小次郎は思わず叫び、猟師の腕を振り払おうとした反動で、小次郎の菅笠がずれ小次郎の顔があらわになった。


〈しまった。顔を見られた。〉


だが、小次郎よりも猟師が大声をあげた。


「若、若ではございませんか。拙者をお忘れか。梅ノ木熊五郎でござる。」


小次郎の腕をつかんだまま早口で猟師が話す。


つかまれた腕をそのままに、小次郎は穴のあくほど猟師の顔を見つめた。


「嘘だ。熊五郎は、こんなごつい男ではない。私の知っている熊五郎は、弓の名手で、屋敷内を歩くだけで女子が顔を赤らめるような色男であった。其の方のような髭だらけで、むさくるしい男ではない。」


小次郎に否定された猟師は絶望的に悲しい顔となった。

数秒後、猟師は雄叫びをあげ、突然、片肌を脱いだ。


腹に矢傷があった。


「熊五郎。本当に熊五郎だったのか。」


小次郎は熊五郎に飛びついた。

矢傷は、小次郎をかばって受けたものである。


「だから、言ってるではございませんか。熊五郎だと。若は、随分と疑い深くおなりですな。」


髭に隠れているが熊五郎は満面の笑顔を浮かべる。


「ところで、若は、こんなところで何をしておいでなのか。それとこちらのお方は?」


小次郎は、沙魚丸に許可を取り、何をしているのかを熊五郎に話した。


熊五郎は、それなら自分が稽古をつけましょうと言いだした。


師匠となった熊五郎から二人は色々なことを教わった。

山で食べられるものから始まり、獲物の獲り方や肉のさばき方を教わると、二人で兎や鹿を狩り、お琴のために獲物を持ち帰った。

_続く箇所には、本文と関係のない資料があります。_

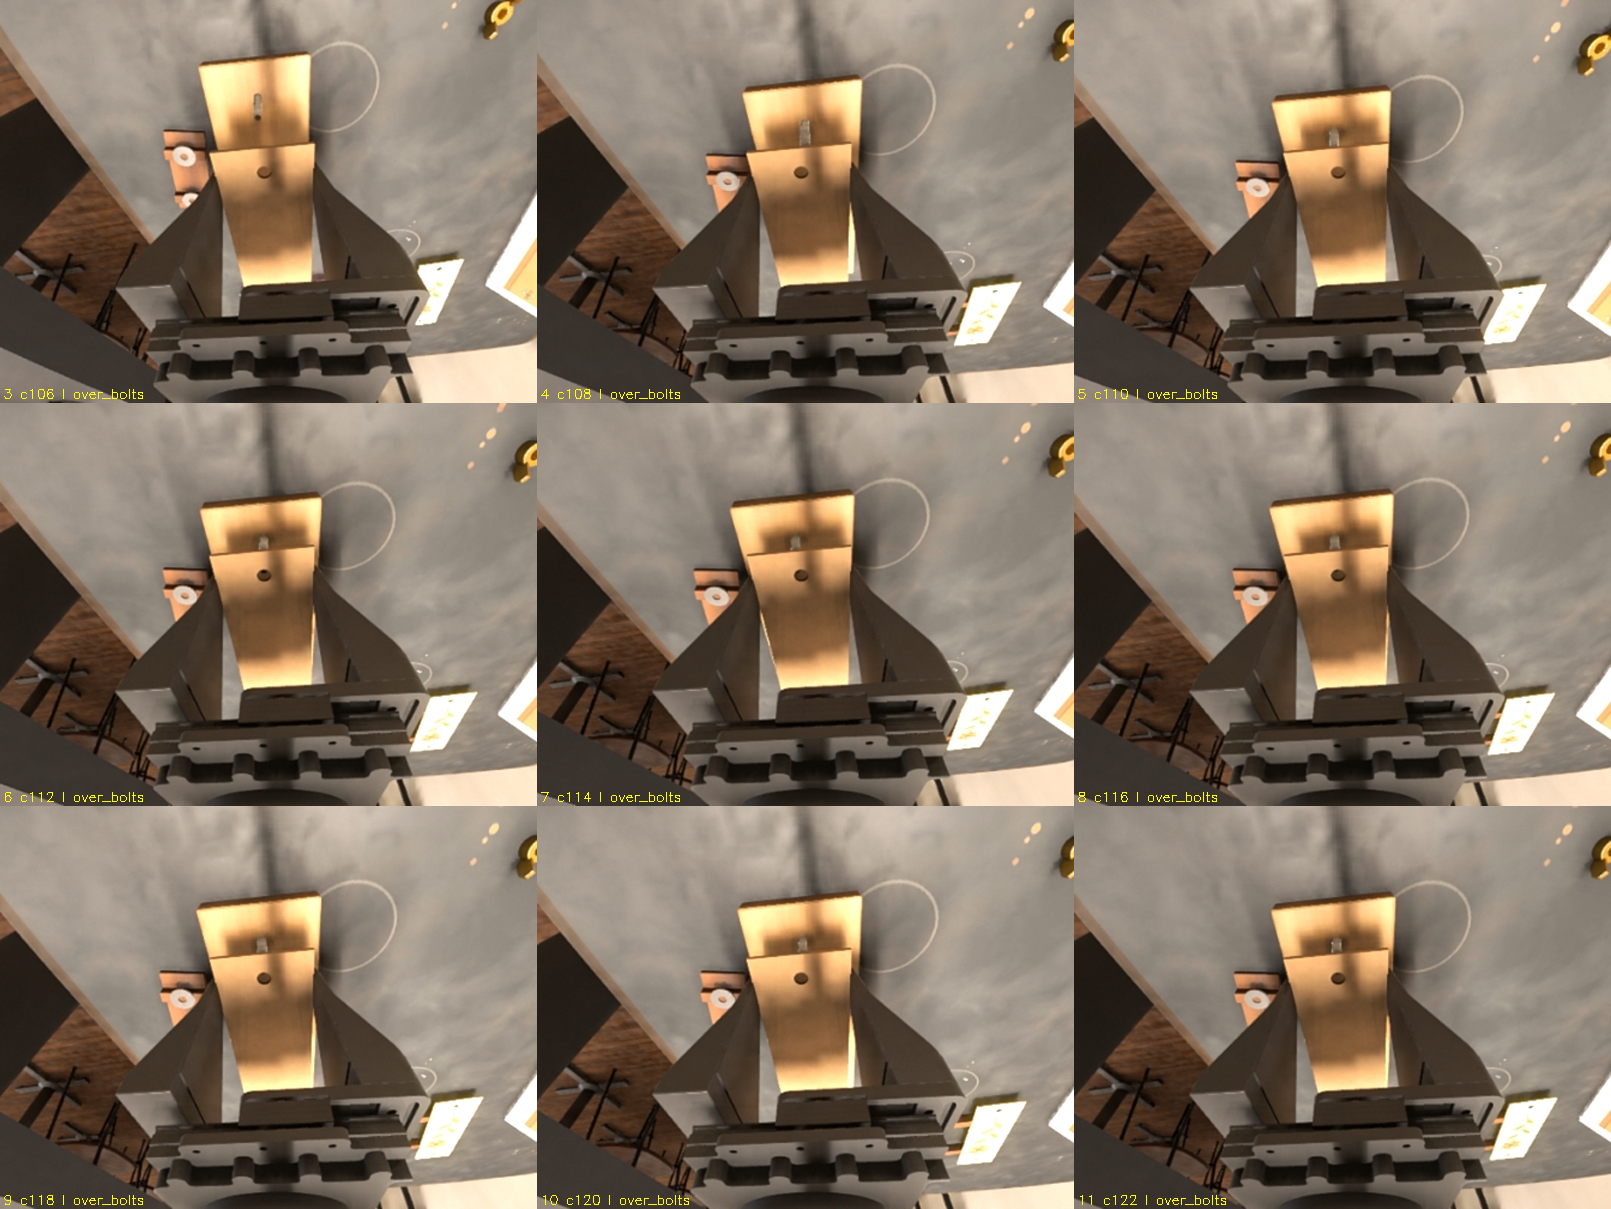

熊五郎のおかげでめきめきと力をつけた二人は刀、弓、槍、馬と武将として必要な稽古を始める。


熊五郎から話を聞いた源之進の旧臣たちが、米や野菜を持って山の中にこっそりと尋ねて来るようになったため、二人の師匠が増えたのである。


小次郎は、父や母に会いに来るように言ったのだが、千鳥ヶ淵家は監視されているからと旧臣たちは悲しそうな顔をして断った。


そして、二人は、旧臣たちからの厳しい指導を受け、数年後には見違えるほど強くなった。

強くなったことを実感した二人は、未だにいじめを仕掛けて来る者たちを時には正々堂々と、時には罠をしかけ、肉体的にも精神的にも叩き伏せた。


そして、二人をいじめる少年たちは一人もいなくなった。